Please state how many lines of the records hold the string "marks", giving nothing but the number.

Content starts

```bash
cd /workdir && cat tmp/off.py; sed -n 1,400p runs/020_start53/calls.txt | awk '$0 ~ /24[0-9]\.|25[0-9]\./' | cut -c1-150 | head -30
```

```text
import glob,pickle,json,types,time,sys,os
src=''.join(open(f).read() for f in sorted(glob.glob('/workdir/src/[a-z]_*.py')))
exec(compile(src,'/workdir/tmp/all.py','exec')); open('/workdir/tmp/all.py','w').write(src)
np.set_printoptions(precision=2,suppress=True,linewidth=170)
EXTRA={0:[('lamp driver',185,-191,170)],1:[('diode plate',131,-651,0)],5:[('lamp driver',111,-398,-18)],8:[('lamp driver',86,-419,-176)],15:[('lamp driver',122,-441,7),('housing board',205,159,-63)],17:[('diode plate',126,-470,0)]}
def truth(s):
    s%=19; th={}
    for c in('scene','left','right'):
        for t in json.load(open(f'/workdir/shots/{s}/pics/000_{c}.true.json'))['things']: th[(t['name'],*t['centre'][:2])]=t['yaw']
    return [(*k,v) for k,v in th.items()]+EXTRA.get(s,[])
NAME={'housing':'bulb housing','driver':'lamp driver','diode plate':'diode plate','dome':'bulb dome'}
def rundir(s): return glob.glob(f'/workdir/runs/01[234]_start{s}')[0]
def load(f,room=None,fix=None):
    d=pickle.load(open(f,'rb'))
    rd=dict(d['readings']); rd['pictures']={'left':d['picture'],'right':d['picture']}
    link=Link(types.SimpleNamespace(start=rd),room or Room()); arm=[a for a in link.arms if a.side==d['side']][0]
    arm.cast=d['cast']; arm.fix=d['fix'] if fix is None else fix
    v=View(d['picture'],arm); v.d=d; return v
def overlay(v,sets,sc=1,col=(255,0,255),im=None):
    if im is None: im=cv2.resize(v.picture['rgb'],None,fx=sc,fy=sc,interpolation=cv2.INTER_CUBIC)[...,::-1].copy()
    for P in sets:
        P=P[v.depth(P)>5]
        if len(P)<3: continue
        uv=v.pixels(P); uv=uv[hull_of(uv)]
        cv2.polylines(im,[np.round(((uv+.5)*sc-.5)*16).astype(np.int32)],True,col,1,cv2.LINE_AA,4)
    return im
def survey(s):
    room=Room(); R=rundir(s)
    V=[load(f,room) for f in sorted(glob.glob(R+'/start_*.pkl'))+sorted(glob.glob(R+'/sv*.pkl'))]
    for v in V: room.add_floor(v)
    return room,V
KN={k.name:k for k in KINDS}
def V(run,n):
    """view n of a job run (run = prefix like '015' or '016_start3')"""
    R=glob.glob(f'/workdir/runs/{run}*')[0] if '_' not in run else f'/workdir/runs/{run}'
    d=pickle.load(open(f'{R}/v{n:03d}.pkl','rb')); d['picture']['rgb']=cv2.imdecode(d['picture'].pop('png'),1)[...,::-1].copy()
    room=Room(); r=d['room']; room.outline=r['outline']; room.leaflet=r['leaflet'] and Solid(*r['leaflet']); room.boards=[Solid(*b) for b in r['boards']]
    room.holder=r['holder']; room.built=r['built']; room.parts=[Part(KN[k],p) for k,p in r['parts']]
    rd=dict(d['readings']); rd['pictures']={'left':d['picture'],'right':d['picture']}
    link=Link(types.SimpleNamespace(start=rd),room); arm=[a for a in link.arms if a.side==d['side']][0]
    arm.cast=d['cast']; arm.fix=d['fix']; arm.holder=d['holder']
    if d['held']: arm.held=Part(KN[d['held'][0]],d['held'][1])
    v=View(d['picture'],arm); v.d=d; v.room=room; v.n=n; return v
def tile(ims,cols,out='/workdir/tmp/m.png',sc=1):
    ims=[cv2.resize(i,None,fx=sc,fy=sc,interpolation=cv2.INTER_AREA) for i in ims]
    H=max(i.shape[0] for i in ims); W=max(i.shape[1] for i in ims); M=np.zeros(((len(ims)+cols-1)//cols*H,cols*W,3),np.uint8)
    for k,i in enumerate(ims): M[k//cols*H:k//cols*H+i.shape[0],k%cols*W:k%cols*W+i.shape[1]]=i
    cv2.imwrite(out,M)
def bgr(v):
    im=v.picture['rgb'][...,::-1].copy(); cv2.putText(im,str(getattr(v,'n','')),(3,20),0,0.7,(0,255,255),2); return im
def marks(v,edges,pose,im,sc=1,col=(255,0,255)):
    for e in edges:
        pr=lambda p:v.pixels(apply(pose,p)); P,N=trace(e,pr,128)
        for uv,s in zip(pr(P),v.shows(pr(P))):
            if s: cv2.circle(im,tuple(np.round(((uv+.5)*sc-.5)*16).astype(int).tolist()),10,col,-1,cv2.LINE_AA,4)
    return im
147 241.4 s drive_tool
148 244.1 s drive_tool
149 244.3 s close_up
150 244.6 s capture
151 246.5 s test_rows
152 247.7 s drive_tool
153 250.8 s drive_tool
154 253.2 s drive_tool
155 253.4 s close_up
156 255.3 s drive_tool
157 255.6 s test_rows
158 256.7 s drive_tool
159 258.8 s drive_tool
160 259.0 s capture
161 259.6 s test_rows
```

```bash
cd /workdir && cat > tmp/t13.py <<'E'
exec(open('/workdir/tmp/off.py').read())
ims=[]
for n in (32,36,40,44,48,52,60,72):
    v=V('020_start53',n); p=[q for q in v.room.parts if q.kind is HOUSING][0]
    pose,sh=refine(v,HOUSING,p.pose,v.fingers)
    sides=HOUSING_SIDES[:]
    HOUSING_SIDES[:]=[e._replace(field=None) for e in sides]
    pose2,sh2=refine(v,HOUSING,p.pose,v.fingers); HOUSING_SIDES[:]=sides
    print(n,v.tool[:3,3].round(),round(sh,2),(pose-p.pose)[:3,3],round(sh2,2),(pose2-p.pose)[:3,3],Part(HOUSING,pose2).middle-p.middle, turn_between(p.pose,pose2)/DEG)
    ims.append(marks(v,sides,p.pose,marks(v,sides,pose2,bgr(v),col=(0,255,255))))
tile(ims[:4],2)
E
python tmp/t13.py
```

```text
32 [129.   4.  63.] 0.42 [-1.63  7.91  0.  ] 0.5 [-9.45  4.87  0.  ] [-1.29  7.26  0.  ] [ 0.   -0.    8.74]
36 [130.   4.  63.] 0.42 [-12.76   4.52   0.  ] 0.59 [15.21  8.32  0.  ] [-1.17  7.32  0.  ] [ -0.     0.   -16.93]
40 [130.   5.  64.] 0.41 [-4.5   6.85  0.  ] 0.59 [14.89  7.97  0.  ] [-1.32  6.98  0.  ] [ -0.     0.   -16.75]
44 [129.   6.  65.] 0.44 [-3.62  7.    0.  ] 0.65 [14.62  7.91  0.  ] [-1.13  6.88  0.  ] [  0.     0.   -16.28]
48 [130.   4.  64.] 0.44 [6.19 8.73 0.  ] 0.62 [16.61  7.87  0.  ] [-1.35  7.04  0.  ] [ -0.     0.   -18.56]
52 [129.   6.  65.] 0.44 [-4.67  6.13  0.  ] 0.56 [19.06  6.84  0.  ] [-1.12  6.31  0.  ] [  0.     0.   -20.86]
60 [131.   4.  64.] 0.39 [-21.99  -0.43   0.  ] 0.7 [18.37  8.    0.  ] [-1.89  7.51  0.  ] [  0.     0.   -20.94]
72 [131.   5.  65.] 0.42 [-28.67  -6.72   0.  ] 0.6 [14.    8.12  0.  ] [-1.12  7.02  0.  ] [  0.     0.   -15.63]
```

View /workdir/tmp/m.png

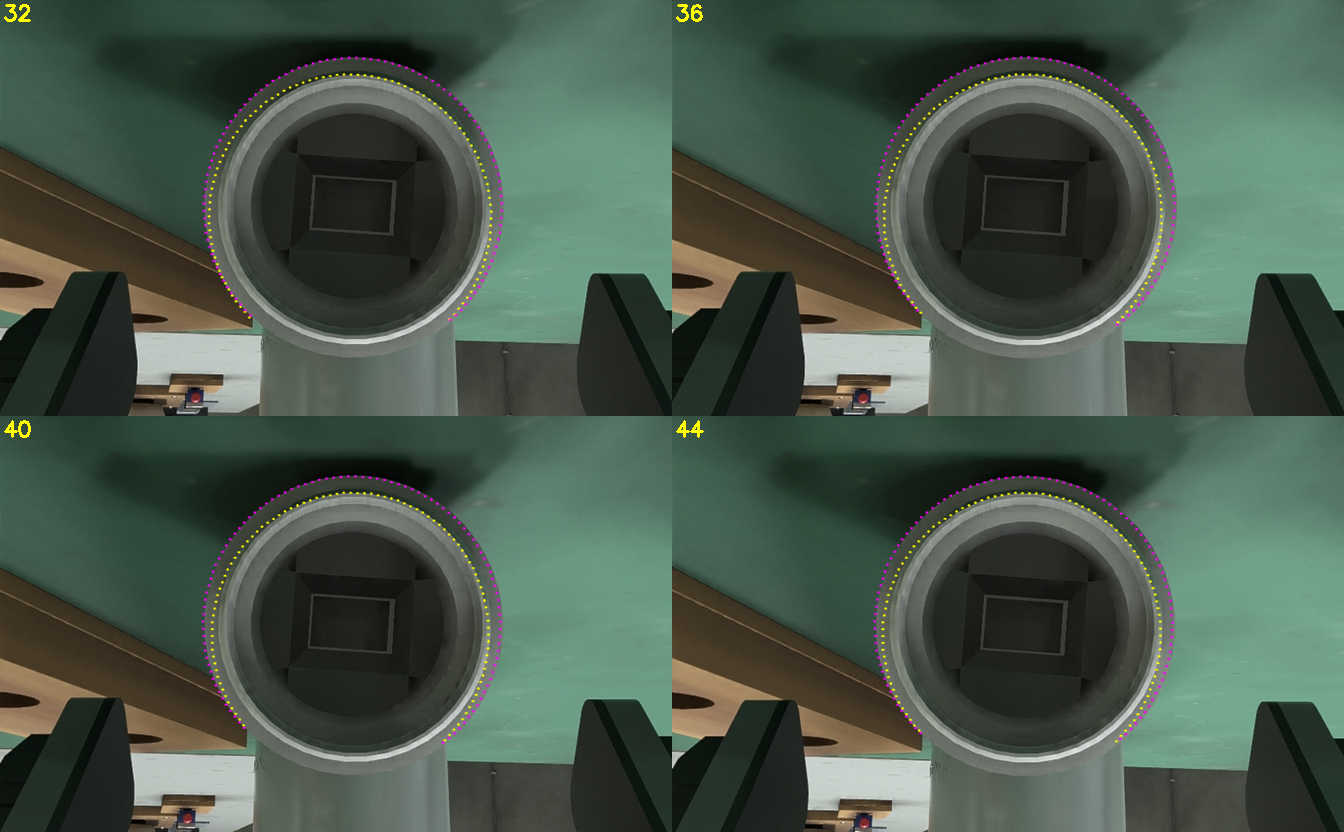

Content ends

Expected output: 2